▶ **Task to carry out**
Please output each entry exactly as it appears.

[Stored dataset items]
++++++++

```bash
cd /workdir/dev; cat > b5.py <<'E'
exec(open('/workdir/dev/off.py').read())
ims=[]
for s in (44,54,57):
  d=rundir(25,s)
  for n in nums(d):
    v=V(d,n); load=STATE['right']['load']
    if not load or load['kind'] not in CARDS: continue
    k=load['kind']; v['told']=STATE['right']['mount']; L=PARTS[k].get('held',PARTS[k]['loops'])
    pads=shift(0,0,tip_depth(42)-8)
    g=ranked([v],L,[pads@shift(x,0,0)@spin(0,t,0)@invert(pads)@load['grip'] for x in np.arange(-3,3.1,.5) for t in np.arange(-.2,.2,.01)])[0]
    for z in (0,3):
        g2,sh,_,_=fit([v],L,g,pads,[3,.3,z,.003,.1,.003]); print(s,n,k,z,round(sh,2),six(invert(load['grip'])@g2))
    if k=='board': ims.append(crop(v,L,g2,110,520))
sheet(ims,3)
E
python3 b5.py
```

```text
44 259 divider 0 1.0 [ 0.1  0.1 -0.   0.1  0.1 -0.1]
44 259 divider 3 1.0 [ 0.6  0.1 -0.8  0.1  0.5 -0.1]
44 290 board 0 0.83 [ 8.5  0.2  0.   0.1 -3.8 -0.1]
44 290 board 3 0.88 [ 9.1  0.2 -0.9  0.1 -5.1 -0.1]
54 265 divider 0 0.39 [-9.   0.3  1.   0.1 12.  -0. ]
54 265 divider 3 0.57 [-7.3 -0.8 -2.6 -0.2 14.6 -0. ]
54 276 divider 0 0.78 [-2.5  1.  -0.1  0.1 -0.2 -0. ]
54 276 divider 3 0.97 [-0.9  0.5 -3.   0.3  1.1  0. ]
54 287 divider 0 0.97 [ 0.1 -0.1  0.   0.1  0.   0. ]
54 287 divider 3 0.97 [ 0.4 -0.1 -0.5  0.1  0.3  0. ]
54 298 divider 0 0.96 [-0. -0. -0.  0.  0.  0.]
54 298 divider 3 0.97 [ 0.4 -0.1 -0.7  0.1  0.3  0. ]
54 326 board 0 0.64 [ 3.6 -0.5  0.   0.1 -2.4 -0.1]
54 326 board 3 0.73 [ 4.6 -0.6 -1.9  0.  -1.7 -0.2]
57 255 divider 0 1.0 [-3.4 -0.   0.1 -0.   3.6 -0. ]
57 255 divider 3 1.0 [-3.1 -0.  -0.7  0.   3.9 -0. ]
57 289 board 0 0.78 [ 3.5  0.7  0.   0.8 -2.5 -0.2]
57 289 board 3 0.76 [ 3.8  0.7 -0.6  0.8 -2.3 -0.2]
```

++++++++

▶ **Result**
```bash
cd /workdir/dev; cat > b5.py <<'E'
exec(open('/workdir/dev/off.py').read())
ims=[]
for s in (44,54,57):
  d=rundir(25,s)
  for n in nums(d):
    v=V(d,n); load=STATE['right']['load']
    if not load or load['kind'] not in CARDS: continue
    k=load['kind']; v['told']=STATE['right']['mount']; L=PARTS[k].get('held',PARTS[k]['loops'])
    pads=shift(0,0,tip_depth(42)-8)
    g=ranked([v],L,[pads@shift(x,0,0)@spin(0,t,0)@invert(pads)@load['grip'] for x in np.arange(-3,3.1,.5) for t in np.arange(-.2,.2,.01)])[0]
    for z in (0,3):
        g2,sh,_,_=fit([v],L,g,pads,[3,.3,z,.003,.1,.003]); print(s,n,k,z,round(sh,2),six(invert(load['grip'])@g2))
    if k=='board': ims.append(crop(v,L,g2,110,520))
sheet(ims,3)
E
python3 b5.py
```

```text
44 259 divider 0 1.0 [ 0.1  0.1 -0.   0.1  0.1 -0.1]
44 259 divider 3 1.0 [ 0.6  0.1 -0.8  0.1  0.5 -0.1]
44 290 board 0 0.83 [ 8.5  0.2  0.   0.1 -3.8 -0.1]
44 290 board 3 0.88 [ 9.1  0.2 -0.9  0.1 -5.1 -0.1]
54 265 divider 0 0.39 [-9.   0.3  1.   0.1 12.  -0. ]
54 265 divider 3 0.57 [-7.3 -0.8 -2.6 -0.2 14.6 -0. ]
54 276 divider 0 0.78 [-2.5  1.  -0.1  0.1 -0.2 -0. ]
54 276 divider 3 0.97 [-0.9  0.5 -3.   0.3  1.1  0. ]
54 287 divider 0 0.97 [ 0.1 -0.1  0.   0.1  0.   0. ]
54 287 divider 3 0.97 [ 0.4 -0.1 -0.5  0.1  0.3  0. ]
54 298 divider 0 0.96 [-0. -0. -0.  0.  0.  0.]
54 298 divider 3 0.97 [ 0.4 -0.1 -0.7  0.1  0.3  0. ]
54 326 board 0 0.64 [ 3.6 -0.5  0.   0.1 -2.4 -0.1]
54 326 board 3 0.73 [ 4.6 -0.6 -1.9  0.  -1.7 -0.2]
57 255 divider 0 1.0 [-3.4 -0.   0.1 -0.   3.6 -0. ]
57 255 divider 3 1.0 [-3.1 -0.  -0.7  0.   3.9 -0. ]
57 289 board 0 0.78 [ 3.5  0.7  0.   0.8 -2.5 -0.2]
57 289 board 3 0.76 [ 3.8  0.7 -0.6  0.8 -2.3 -0.2]
```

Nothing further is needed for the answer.